When Grier tested positive for the PED, the NCAA contacted UF first. Remember that privity of contract concept we previously discussed? It goes from the NCAA to Florida then from Florida to Grier. Florida knew what it was when they confronted Grier about it.
From the NCAA's website on drug testing:
What happens if a student-athlete tests positive?
Drug Free Sport will provide your institution’s director of athletics or designee the name of the student-athlete who tested positive and the substance found in his/her urine sample.
- The institution/student-athlete has the option to be present at the lab for the opening of the B sample or a surrogate may be designated.
- If the B sample is positive, Drug Free Sport will notify the director of athletics or designee and the student-athlete will be declared ineligible.
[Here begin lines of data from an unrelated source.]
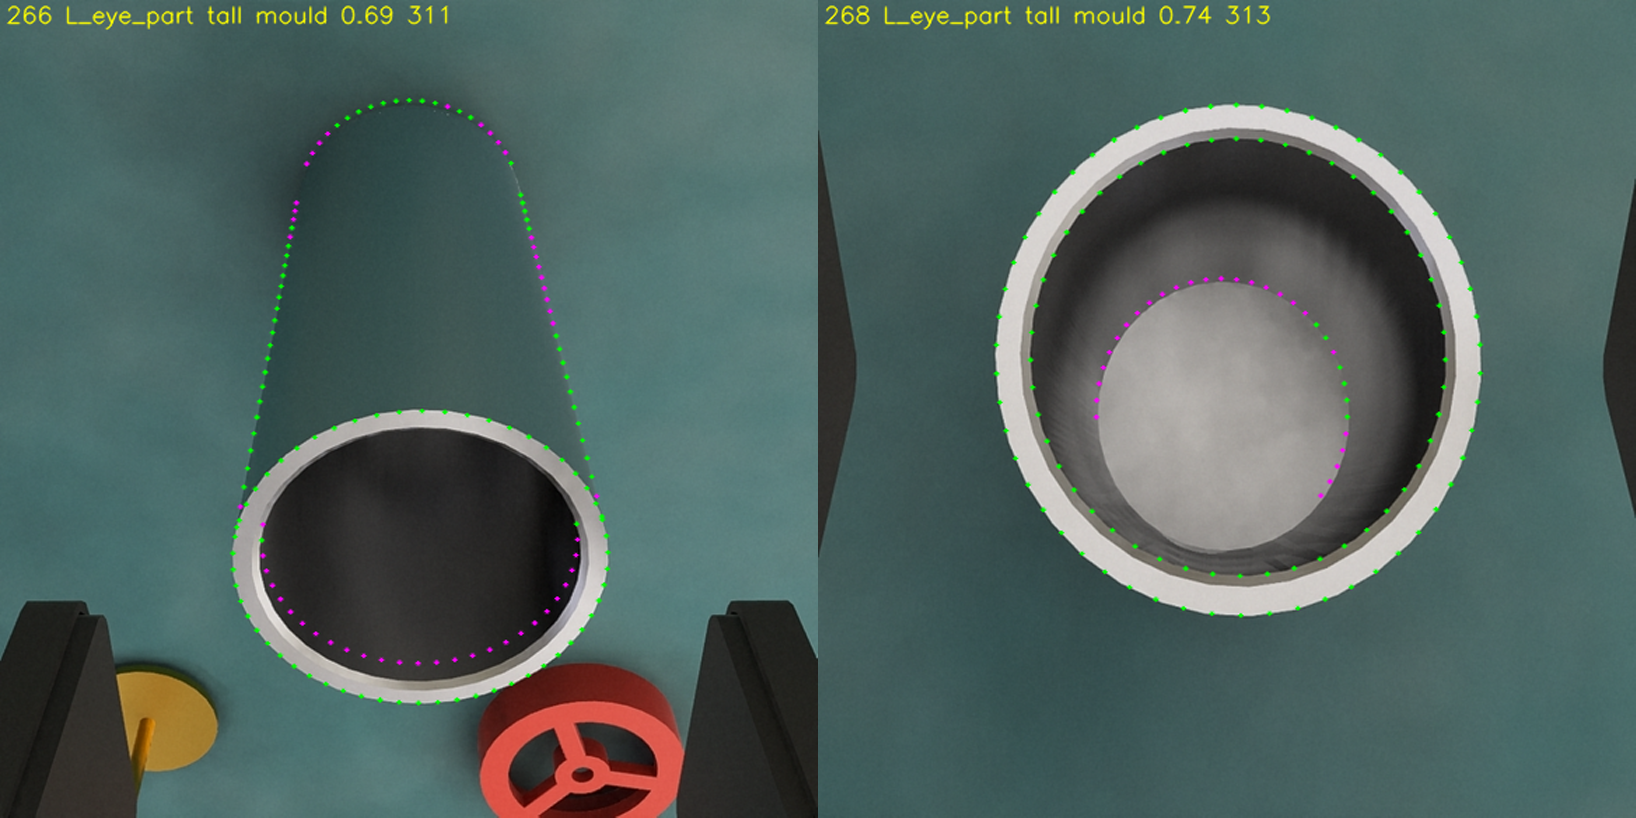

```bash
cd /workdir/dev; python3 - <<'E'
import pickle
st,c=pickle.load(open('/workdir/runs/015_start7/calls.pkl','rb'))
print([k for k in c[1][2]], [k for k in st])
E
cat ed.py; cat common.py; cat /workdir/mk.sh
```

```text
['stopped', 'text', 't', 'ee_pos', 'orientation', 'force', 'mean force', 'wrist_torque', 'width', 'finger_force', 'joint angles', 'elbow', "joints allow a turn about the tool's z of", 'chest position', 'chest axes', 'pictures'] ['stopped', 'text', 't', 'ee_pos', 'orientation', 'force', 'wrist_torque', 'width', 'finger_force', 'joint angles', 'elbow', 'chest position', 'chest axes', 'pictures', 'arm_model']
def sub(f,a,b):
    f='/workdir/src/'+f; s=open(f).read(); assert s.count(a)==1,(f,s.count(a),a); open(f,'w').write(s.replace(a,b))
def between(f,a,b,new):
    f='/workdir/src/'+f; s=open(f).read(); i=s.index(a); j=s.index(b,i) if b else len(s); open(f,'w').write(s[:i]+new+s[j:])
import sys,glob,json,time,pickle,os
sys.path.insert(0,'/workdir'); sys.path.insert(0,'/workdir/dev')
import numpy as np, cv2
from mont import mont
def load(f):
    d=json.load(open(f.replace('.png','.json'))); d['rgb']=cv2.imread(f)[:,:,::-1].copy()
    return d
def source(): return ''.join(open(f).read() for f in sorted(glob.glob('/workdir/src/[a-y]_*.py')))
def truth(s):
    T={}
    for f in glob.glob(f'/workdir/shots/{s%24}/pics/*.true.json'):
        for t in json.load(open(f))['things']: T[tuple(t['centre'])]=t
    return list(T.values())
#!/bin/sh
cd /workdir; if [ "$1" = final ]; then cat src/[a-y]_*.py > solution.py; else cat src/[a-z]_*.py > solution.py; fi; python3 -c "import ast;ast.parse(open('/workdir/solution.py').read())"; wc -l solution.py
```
- If the student-athlete tested positive for a substance for which a medical exception is warranted, the institution may request a medical exception. Drug Free Sport will assist with the medical exception process.
If you have just an ounce of common sense then you'd see quite clearly that the bullshit your "journalist" friend is feeding you is just that: bullshit. It's OBVIOUSLY false on its face.
If he's not just making it up then someone at the UAA (and I have a pretty good idea who it is having dealt with the mental giant on prior occasions) is leaking this to smear Grier.
And you wonder why I have so much contempt for this kind of stuff and the "writers" on all of the websites.